When I send a GraphQL request to trigger the send message I get the following error:
Error: connect EADDRNOTAVAIL ::1:4222 - Local (:::0)
at internalConnect (node:net:953:16)
at defaultTriggerAsyncIdScope (node:internal/async_hooks:465:18)
at node:net:1044:9
at processTicksAndRejections (node:internal/process/task_queues:78:11) {
errno: -99,
code: 'EADDRNOTAVAIL',
syscall: 'connect',
address: '::1',
port: 4222
}
Potential solutions tried:
- I’ve tried different urls for the connection string including
nats://nats:4222
,nats://localhost:4222
,nats://127.0.0.1:4222
,nats://0.0.0.0:4222
,nats://host.docker.internal:4222
, etc. The end result of each of them is either the above error or a connection refused error. - I’ve tried to ensure that the containers can communicate by running
docker exec [container1] ping [container2] -c2
where [container1]/[container2] are the respective container names. Doing this I always get a response.
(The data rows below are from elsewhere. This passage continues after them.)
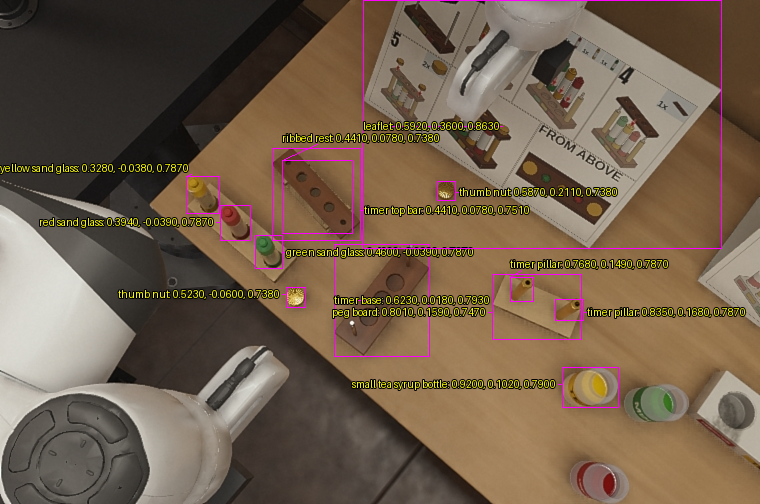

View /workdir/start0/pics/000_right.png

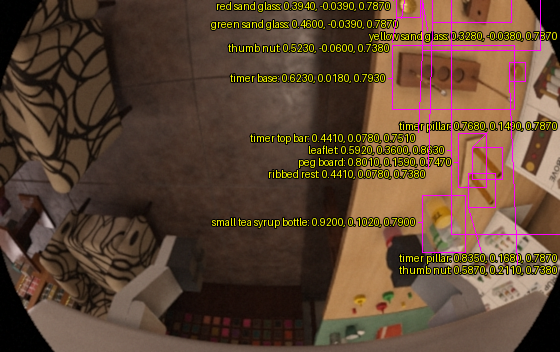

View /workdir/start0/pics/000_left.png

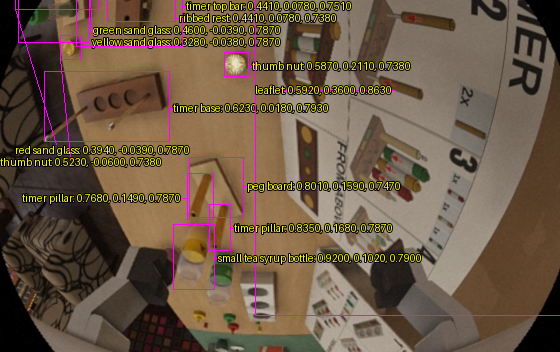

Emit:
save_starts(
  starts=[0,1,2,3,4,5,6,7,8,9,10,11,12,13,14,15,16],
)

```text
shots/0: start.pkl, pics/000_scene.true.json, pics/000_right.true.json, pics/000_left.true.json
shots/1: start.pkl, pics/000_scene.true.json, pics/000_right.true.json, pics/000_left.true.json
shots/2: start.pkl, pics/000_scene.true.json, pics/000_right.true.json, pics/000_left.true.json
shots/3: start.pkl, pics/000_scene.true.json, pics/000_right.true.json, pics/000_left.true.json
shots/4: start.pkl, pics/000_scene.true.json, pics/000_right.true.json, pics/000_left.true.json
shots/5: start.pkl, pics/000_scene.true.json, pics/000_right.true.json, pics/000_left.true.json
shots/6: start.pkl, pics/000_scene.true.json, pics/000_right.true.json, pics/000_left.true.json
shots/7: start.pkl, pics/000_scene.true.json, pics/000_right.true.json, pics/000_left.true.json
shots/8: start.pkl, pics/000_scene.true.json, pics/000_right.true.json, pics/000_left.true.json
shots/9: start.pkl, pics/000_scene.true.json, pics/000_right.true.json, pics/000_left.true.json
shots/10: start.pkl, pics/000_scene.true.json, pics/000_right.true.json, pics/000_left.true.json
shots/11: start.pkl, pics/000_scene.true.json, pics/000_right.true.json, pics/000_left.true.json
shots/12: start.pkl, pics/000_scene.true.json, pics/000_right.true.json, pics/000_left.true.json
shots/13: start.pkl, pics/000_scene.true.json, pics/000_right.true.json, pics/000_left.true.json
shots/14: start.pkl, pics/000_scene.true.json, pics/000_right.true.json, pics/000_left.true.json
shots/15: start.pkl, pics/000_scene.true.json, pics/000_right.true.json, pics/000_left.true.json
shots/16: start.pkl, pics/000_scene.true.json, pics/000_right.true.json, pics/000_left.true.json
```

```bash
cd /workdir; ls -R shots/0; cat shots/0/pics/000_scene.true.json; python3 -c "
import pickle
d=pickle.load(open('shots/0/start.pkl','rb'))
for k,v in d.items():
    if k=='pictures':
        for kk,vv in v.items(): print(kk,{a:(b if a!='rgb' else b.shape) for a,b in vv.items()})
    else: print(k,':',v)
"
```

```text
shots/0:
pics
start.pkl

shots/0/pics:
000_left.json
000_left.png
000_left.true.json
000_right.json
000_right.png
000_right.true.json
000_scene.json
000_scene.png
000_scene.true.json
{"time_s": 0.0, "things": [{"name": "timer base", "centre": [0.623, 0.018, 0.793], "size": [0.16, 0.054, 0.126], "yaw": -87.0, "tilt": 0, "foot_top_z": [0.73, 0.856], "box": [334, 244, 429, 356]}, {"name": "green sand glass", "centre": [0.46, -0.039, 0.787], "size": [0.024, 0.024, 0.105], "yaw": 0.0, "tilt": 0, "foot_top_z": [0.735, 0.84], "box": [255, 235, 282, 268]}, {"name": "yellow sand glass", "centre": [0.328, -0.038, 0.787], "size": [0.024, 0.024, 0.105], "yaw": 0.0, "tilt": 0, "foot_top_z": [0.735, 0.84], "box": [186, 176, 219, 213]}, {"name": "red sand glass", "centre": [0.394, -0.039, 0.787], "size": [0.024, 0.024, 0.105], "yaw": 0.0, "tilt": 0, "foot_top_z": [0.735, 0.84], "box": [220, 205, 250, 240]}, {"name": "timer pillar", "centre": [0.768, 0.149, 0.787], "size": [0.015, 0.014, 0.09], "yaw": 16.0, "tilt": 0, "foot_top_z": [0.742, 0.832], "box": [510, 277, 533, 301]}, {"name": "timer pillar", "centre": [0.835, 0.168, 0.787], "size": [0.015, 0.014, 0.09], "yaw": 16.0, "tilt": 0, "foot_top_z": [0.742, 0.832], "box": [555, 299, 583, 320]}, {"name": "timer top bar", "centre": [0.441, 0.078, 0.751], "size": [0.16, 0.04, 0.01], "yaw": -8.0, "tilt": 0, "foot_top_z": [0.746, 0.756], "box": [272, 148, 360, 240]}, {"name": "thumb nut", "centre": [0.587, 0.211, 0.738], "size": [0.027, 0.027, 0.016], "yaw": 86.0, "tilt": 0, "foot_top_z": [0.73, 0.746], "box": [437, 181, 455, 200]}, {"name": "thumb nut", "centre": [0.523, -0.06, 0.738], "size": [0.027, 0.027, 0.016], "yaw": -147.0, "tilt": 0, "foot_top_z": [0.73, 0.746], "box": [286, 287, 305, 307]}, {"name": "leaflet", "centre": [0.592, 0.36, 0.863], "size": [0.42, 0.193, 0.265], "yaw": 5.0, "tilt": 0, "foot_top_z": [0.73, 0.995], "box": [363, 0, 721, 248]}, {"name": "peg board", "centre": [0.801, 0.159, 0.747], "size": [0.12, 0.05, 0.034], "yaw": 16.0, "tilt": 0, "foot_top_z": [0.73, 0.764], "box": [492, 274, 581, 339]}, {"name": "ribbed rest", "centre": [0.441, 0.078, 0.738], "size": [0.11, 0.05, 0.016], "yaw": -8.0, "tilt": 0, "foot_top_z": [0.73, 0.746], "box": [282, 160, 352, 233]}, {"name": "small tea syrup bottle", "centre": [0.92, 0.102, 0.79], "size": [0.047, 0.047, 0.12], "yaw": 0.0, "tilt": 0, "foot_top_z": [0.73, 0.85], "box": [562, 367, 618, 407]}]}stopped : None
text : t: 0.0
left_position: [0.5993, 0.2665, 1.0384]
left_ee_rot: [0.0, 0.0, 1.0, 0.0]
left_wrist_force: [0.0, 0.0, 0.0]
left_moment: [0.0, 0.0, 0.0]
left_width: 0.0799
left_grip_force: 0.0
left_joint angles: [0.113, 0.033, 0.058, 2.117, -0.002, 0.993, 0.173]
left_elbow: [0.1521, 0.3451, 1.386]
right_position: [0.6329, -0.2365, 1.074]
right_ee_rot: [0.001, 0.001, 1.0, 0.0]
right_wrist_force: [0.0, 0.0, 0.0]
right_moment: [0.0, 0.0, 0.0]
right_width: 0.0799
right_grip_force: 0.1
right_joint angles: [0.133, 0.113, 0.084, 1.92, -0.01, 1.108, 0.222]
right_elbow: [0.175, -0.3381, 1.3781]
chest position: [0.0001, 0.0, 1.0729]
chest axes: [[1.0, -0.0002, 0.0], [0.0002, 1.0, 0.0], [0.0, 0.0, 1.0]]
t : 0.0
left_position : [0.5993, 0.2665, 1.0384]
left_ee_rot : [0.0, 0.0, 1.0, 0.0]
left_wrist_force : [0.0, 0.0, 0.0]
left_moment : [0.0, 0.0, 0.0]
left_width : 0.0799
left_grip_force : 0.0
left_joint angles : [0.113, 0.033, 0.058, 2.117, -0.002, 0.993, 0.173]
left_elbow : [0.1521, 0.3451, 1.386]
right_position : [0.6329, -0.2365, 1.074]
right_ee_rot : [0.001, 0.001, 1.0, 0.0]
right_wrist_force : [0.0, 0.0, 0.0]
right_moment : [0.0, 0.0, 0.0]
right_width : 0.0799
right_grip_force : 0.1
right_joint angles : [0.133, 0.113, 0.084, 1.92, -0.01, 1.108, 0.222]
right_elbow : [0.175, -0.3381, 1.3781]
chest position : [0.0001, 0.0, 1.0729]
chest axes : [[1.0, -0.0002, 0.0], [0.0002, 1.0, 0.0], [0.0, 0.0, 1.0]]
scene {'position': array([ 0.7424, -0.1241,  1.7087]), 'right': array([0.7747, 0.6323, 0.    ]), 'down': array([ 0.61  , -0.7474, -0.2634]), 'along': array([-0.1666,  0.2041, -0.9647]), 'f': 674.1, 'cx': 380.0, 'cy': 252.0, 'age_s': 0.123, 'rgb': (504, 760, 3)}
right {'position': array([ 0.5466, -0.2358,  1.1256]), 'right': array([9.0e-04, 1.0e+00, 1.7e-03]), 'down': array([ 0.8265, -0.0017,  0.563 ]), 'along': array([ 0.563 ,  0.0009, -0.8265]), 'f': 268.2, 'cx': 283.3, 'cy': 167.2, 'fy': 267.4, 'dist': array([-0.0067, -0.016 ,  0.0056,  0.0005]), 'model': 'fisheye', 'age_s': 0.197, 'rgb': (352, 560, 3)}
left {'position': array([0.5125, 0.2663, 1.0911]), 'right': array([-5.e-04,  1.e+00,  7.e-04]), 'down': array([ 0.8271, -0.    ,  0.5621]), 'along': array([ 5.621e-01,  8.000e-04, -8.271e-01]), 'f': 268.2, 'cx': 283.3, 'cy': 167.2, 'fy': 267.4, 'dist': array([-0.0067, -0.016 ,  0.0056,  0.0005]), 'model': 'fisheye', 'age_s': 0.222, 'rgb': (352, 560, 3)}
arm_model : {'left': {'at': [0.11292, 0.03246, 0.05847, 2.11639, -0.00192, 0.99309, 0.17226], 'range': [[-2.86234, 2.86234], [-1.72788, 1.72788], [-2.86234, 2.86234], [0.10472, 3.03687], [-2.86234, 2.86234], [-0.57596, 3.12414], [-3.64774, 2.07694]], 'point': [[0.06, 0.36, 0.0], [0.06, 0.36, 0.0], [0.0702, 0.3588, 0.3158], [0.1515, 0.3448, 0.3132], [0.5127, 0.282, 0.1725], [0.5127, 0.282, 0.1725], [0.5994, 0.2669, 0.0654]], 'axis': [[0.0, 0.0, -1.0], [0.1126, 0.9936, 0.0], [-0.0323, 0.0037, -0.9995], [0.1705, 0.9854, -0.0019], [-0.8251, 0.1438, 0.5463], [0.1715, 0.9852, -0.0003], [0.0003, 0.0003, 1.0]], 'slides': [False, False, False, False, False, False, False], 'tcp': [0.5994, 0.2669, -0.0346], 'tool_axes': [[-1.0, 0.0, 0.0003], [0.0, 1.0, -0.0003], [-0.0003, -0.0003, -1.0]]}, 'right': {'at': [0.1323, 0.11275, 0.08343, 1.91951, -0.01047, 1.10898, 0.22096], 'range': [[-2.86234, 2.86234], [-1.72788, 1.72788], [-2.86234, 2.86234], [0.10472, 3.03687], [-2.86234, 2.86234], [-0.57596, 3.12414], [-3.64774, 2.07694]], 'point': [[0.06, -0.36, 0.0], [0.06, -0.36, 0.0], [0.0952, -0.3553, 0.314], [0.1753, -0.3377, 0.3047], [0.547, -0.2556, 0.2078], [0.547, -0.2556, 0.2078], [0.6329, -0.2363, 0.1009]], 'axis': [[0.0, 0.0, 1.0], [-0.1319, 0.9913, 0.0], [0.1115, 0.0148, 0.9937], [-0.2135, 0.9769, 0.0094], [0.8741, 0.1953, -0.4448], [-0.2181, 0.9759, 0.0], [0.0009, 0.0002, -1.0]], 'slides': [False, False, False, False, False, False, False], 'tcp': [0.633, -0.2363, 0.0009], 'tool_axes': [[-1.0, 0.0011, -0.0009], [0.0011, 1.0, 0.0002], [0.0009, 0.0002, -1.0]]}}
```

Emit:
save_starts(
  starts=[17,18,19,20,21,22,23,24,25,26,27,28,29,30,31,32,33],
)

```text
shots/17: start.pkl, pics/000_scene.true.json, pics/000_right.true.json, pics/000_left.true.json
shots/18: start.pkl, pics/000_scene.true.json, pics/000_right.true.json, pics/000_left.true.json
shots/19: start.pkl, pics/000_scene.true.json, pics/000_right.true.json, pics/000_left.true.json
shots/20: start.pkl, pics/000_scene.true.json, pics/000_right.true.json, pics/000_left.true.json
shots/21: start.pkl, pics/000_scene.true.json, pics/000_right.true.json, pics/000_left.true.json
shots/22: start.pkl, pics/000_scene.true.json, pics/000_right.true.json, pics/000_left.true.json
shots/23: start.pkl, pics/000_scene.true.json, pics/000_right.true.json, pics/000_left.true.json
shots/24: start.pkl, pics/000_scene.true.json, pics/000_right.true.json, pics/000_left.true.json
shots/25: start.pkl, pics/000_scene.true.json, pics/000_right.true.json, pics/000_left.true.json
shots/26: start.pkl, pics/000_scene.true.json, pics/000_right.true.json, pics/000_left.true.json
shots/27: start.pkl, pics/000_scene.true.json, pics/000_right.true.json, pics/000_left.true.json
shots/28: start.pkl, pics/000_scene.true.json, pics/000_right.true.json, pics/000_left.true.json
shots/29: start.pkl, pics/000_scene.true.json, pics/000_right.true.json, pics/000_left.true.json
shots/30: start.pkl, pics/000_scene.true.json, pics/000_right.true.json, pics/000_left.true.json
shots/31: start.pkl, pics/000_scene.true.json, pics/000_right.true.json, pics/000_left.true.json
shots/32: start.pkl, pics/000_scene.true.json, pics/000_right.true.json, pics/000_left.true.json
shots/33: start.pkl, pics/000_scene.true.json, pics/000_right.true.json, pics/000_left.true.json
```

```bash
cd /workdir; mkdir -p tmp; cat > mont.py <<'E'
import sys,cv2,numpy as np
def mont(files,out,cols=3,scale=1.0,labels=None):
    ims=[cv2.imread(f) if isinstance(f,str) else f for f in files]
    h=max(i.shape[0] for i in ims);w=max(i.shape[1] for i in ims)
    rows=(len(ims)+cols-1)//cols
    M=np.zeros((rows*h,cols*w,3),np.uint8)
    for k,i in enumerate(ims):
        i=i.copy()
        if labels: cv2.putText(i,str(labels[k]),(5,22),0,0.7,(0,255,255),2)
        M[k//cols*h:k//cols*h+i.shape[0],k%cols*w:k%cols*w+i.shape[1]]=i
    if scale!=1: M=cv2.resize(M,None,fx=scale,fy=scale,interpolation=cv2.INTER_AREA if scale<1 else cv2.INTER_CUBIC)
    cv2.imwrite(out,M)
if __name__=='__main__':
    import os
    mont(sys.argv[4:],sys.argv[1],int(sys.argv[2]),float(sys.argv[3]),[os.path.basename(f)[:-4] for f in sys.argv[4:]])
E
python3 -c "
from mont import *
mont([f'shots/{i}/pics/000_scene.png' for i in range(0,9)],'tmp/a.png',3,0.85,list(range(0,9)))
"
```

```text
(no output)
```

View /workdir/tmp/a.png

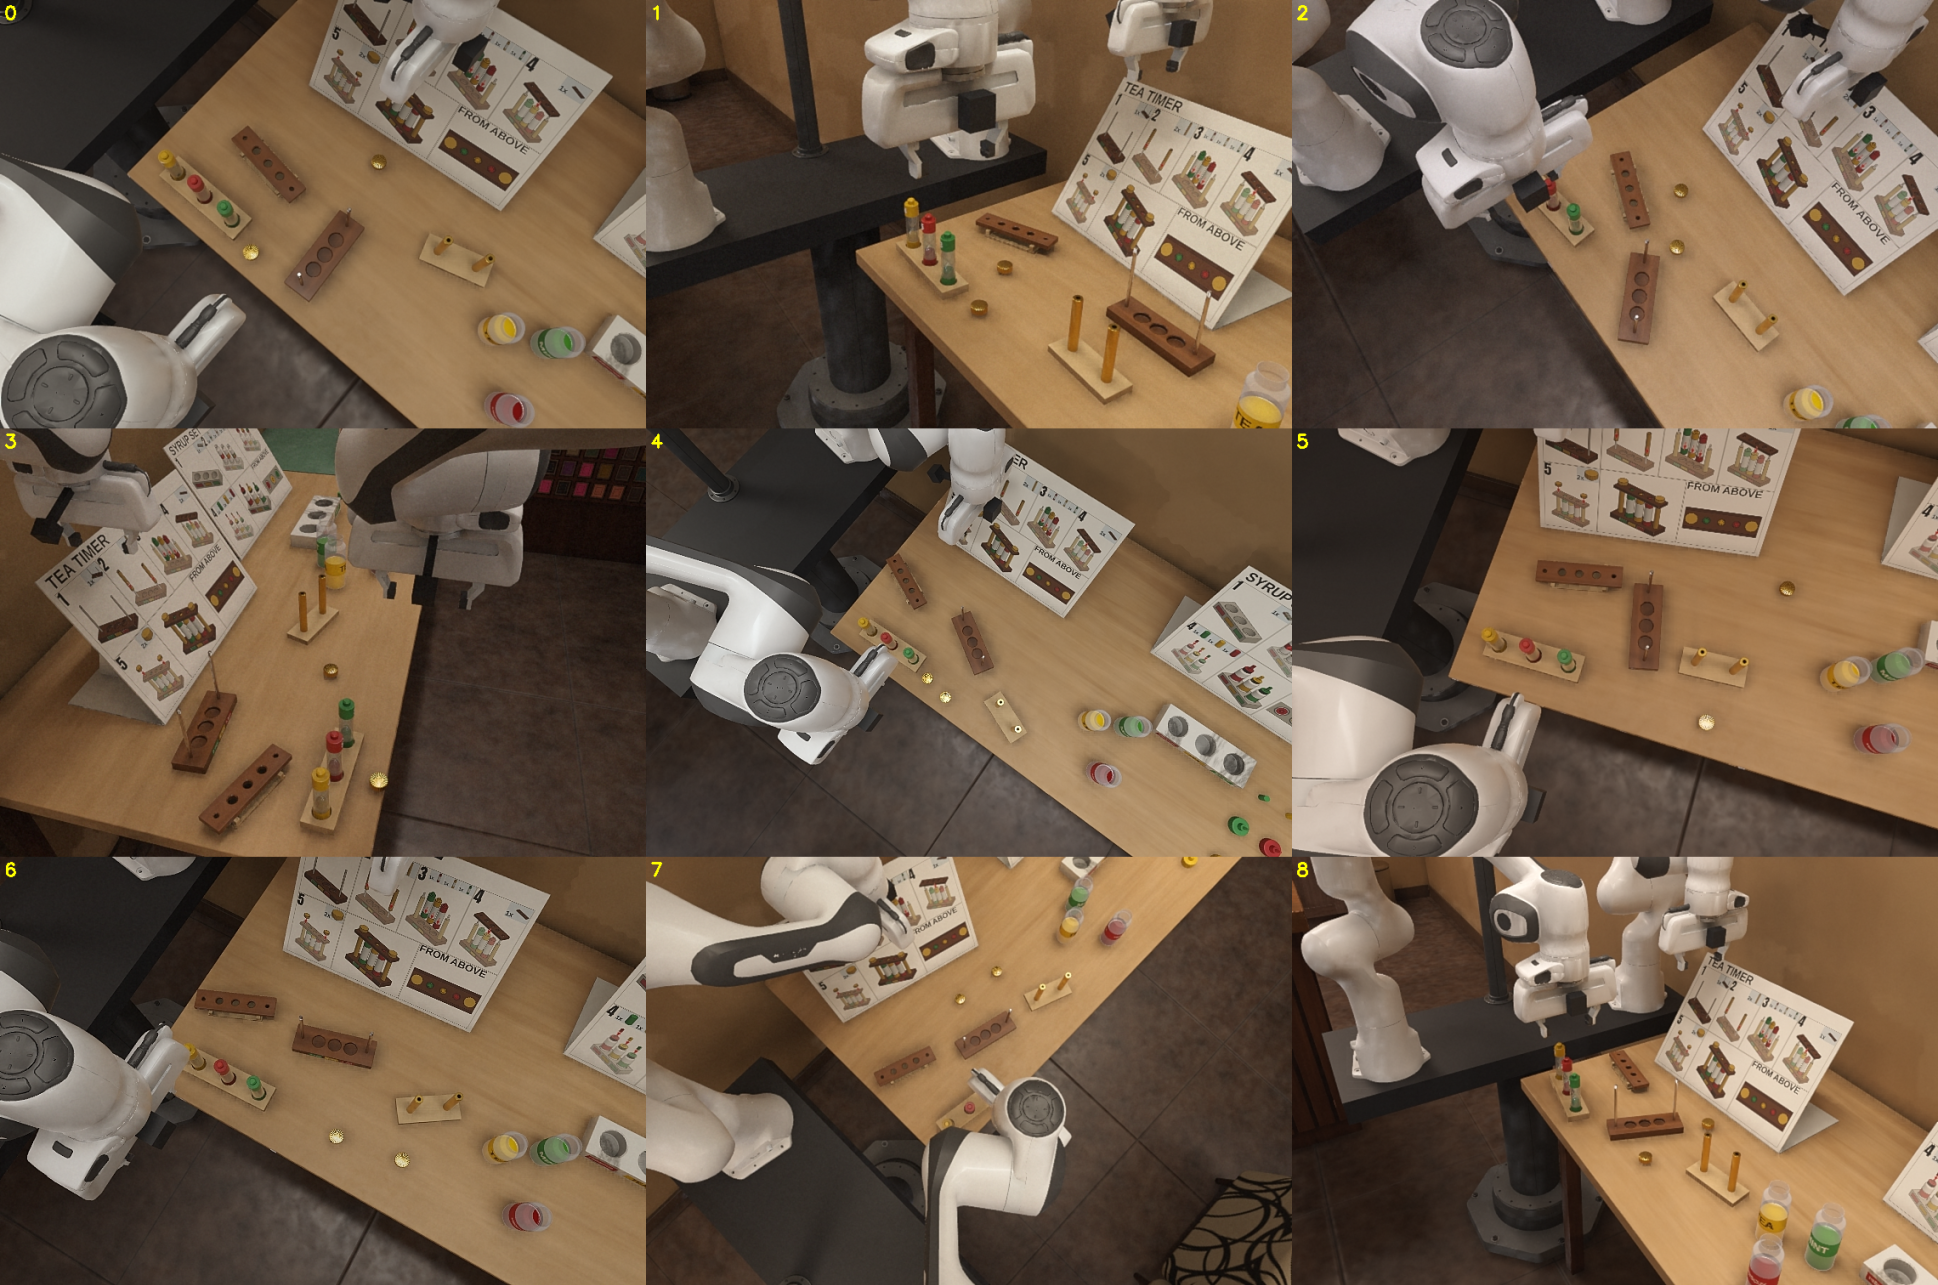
It’s been a long time since I’ve used Docker containers so I’d be interested if anybody has any ideas as this is driving me crazy!!
2
1 Answer
I was having the same exact issue you were with almost the same configuration. What fixed it for me was looking at the NATS documentation for Nest JS https://docs.nestjs.com/microservices/nats. If you look at all the examples, they use the servers
key to configure NATS instead of url
. So try using the following inside your UsersModule
:
ClientsModule.register([
{
name: 'NATS_CLIENT',
transport: Transport.NATS,
options: {
servers: [process.env.NATS_URL],
},
},
]),
Could this just be a race condition (something trying to connect to the
nats
container before it's ready to accept requests)? If thenats
container is up and running, can you access the service on port 4222 from inside the container? What if youexec
into another one of your containers and try it?May 9, 2022 at 17:55
@larsks I don't think so as I was trying to use the depends_on functionality from docker compose so that anything that utilises the NATS server would be created once the NATS server is established. Also there are communication issues from the user-service to MongoDB to so I'm leaning towards it being a network issue despite being able to ping between the containers.